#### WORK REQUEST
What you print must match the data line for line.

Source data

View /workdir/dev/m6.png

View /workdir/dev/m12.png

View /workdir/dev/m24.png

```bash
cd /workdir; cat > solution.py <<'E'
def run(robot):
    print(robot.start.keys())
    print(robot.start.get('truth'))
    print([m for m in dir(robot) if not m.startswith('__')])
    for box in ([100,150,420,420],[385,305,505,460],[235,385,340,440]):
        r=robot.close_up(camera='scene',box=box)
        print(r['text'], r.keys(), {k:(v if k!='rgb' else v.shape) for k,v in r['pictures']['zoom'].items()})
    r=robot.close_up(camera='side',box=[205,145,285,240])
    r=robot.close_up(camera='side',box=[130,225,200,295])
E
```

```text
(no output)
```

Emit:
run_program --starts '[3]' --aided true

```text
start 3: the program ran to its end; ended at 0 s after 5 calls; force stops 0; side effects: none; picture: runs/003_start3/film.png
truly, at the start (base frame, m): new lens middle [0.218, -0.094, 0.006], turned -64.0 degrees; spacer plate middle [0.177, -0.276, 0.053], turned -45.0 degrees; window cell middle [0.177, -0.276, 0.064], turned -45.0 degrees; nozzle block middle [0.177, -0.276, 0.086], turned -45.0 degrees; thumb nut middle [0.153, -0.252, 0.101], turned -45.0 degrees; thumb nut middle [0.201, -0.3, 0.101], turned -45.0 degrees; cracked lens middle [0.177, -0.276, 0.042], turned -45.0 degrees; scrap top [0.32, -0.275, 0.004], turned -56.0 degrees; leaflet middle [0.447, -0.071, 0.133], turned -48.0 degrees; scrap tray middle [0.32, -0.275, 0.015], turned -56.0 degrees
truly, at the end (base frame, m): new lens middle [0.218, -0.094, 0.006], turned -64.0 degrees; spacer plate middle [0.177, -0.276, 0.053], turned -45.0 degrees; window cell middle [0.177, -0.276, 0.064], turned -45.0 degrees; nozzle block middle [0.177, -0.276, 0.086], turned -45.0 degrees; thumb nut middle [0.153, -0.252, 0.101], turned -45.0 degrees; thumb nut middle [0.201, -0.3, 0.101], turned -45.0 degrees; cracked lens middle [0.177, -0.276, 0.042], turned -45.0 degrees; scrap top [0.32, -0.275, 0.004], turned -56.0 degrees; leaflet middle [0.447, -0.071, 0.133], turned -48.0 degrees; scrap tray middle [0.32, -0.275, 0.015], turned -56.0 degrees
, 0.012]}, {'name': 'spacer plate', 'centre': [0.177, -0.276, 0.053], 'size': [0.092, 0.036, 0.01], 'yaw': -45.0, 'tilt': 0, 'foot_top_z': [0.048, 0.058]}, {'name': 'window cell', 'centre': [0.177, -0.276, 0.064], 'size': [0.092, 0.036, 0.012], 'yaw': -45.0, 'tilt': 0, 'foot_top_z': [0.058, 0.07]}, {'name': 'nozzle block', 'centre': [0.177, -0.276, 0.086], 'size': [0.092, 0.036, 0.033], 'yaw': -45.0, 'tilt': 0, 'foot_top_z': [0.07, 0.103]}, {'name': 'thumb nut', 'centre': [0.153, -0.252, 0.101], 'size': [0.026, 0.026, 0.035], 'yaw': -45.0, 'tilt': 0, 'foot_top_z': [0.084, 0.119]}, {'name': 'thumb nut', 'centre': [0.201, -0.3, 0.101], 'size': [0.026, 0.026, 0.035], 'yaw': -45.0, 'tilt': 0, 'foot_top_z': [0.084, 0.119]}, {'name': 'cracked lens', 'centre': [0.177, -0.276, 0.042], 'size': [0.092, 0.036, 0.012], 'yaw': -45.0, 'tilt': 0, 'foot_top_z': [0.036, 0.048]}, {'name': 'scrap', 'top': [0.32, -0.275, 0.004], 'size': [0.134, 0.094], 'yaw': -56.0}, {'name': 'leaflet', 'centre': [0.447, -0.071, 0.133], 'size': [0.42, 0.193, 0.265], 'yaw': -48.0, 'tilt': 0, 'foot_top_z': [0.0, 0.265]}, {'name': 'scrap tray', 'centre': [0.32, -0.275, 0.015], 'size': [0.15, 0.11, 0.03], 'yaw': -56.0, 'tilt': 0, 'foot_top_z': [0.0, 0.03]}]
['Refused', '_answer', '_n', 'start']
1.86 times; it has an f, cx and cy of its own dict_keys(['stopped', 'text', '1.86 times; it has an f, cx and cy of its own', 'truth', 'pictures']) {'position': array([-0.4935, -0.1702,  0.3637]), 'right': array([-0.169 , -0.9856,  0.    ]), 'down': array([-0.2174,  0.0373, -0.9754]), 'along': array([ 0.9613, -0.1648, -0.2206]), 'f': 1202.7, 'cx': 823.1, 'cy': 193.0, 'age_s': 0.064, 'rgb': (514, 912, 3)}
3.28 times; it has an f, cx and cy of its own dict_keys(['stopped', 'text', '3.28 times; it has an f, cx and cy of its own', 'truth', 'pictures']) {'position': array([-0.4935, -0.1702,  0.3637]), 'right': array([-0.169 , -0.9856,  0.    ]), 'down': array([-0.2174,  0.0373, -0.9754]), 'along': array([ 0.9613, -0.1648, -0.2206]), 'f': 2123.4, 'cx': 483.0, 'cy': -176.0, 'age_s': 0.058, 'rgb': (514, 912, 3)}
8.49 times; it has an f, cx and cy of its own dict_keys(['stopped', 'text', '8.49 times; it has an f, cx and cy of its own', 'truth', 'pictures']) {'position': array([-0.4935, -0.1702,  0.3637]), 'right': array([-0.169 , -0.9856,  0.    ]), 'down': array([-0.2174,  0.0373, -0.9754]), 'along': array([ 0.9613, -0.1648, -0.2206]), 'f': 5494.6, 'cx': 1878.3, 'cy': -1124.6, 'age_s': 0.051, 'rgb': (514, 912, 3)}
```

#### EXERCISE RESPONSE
View /workdir/dev/m6.png

View /workdir/dev/m12.png

View /workdir/dev/m24.png

```bash
cd /workdir; cat > solution.py <<'E'
def run(robot):
    print(robot.start.keys())
    print(robot.start.get('truth'))
    print([m for m in dir(robot) if not m.startswith('__')])
    for box in ([100,150,420,420],[385,305,505,460],[235,385,340,440]):
        r=robot.close_up(camera='scene',box=box)
        print(r['text'], r.keys(), {k:(v if k!='rgb' else v.shape) for k,v in r['pictures']['zoom'].items()})
    r=robot.close_up(camera='side',box=[205,145,285,240])
    r=robot.close_up(camera='side',box=[130,225,200,295])
E
```

```text
(no output)
```

Emit:
run_program --starts '[3]' --aided true

```text
start 3: the program ran to its end; ended at 0 s after 5 calls; force stops 0; side effects: none; picture: runs/003_start3/film.png
truly, at the start (base frame, m): new lens middle [0.218, -0.094, 0.006], turned -64.0 degrees; spacer plate middle [0.177, -0.276, 0.053], turned -45.0 degrees; window cell middle [0.177, -0.276, 0.064], turned -45.0 degrees; nozzle block middle [0.177, -0.276, 0.086], turned -45.0 degrees; thumb nut middle [0.153, -0.252, 0.101], turned -45.0 degrees; thumb nut middle [0.201, -0.3, 0.101], turned -45.0 degrees; cracked lens middle [0.177, -0.276, 0.042], turned -45.0 degrees; scrap top [0.32, -0.275, 0.004], turned -56.0 degrees; leaflet middle [0.447, -0.071, 0.133], turned -48.0 degrees; scrap tray middle [0.32, -0.275, 0.015], turned -56.0 degrees
truly, at the end (base frame, m): new lens middle [0.218, -0.094, 0.006], turned -64.0 degrees; spacer plate middle [0.177, -0.276, 0.053], turned -45.0 degrees; window cell middle [0.177, -0.276, 0.064], turned -45.0 degrees; nozzle block middle [0.177, -0.276, 0.086], turned -45.0 degrees; thumb nut middle [0.153, -0.252, 0.101], turned -45.0 degrees; thumb nut middle [0.201, -0.3, 0.101], turned -45.0 degrees; cracked lens middle [0.177, -0.276, 0.042], turned -45.0 degrees; scrap top [0.32, -0.275, 0.004], turned -56.0 degrees; leaflet middle [0.447, -0.071, 0.133], turned -48.0 degrees; scrap tray middle [0.32, -0.275, 0.015], turned -56.0 degrees
, 0.012]}, {'name': 'spacer plate', 'centre': [0.177, -0.276, 0.053], 'size': [0.092, 0.036, 0.01], 'yaw': -45.0, 'tilt': 0, 'foot_top_z': [0.048, 0.058]}, {'name': 'window cell', 'centre': [0.177, -0.276, 0.064], 'size': [0.092, 0.036, 0.012], 'yaw': -45.0, 'tilt': 0, 'foot_top_z': [0.058, 0.07]}, {'name': 'nozzle block', 'centre': [0.177, -0.276, 0.086], 'size': [0.092, 0.036, 0.033], 'yaw': -45.0, 'tilt': 0, 'foot_top_z': [0.07, 0.103]}, {'name': 'thumb nut', 'centre': [0.153, -0.252, 0.101], 'size': [0.026, 0.026, 0.035], 'yaw': -45.0, 'tilt': 0, 'foot_top_z': [0.084, 0.119]}, {'name': 'thumb nut', 'centre': [0.201, -0.3, 0.101], 'size': [0.026, 0.026, 0.035], 'yaw': -45.0, 'tilt': 0, 'foot_top_z': [0.084, 0.119]}, {'name': 'cracked lens', 'centre': [0.177, -0.276, 0.042], 'size': [0.092, 0.036, 0.012], 'yaw': -45.0, 'tilt': 0, 'foot_top_z': [0.036, 0.048]}, {'name': 'scrap', 'top': [0.32, -0.275, 0.004], 'size': [0.134, 0.094], 'yaw': -56.0}, {'name': 'leaflet', 'centre': [0.447, -0.071, 0.133], 'size': [0.42, 0.193, 0.265], 'yaw': -48.0, 'tilt': 0, 'foot_top_z': [0.0, 0.265]}, {'name': 'scrap tray', 'centre': [0.32, -0.275, 0.015], 'size': [0.15, 0.11, 0.03], 'yaw': -56.0, 'tilt': 0, 'foot_top_z': [0.0, 0.03]}]
['Refused', '_answer', '_n', 'start']
1.86 times; it has an f, cx and cy of its own dict_keys(['stopped', 'text', '1.86 times; it has an f, cx and cy of its own', 'truth', 'pictures']) {'position': array([-0.4935, -0.1702,  0.3637]), 'right': array([-0.169 , -0.9856,  0.    ]), 'down': array([-0.2174,  0.0373, -0.9754]), 'along': array([ 0.9613, -0.1648, -0.2206]), 'f': 1202.7, 'cx': 823.1, 'cy': 193.0, 'age_s': 0.064, 'rgb': (514, 912, 3)}
3.28 times; it has an f, cx and cy of its own dict_keys(['stopped', 'text', '3.28 times; it has an f, cx and cy of its own', 'truth', 'pictures']) {'position': array([-0.4935, -0.1702,  0.3637]), 'right': array([-0.169 , -0.9856,  0.    ]), 'down': array([-0.2174,  0.0373, -0.9754]), 'along': array([ 0.9613, -0.1648, -0.2206]), 'f': 2123.4, 'cx': 483.0, 'cy': -176.0, 'age_s': 0.058, 'rgb': (514, 912, 3)}
8.49 times; it has an f, cx and cy of its own dict_keys(['stopped', 'text', '8.49 times; it has an f, cx and cy of its own', 'truth', 'pictures']) {'position': array([-0.4935, -0.1702,  0.3637]), 'right': array([-0.169 , -0.9856,  0.    ]), 'down': array([-0.2174,  0.0373, -0.9754]), 'along': array([ 0.9613, -0.1648, -0.2206]), 'f': 5494.6, 'cx': 1878.3, 'cy': -1124.6, 'age_s': 0.051, 'rgb': (514, 912, 3)}
```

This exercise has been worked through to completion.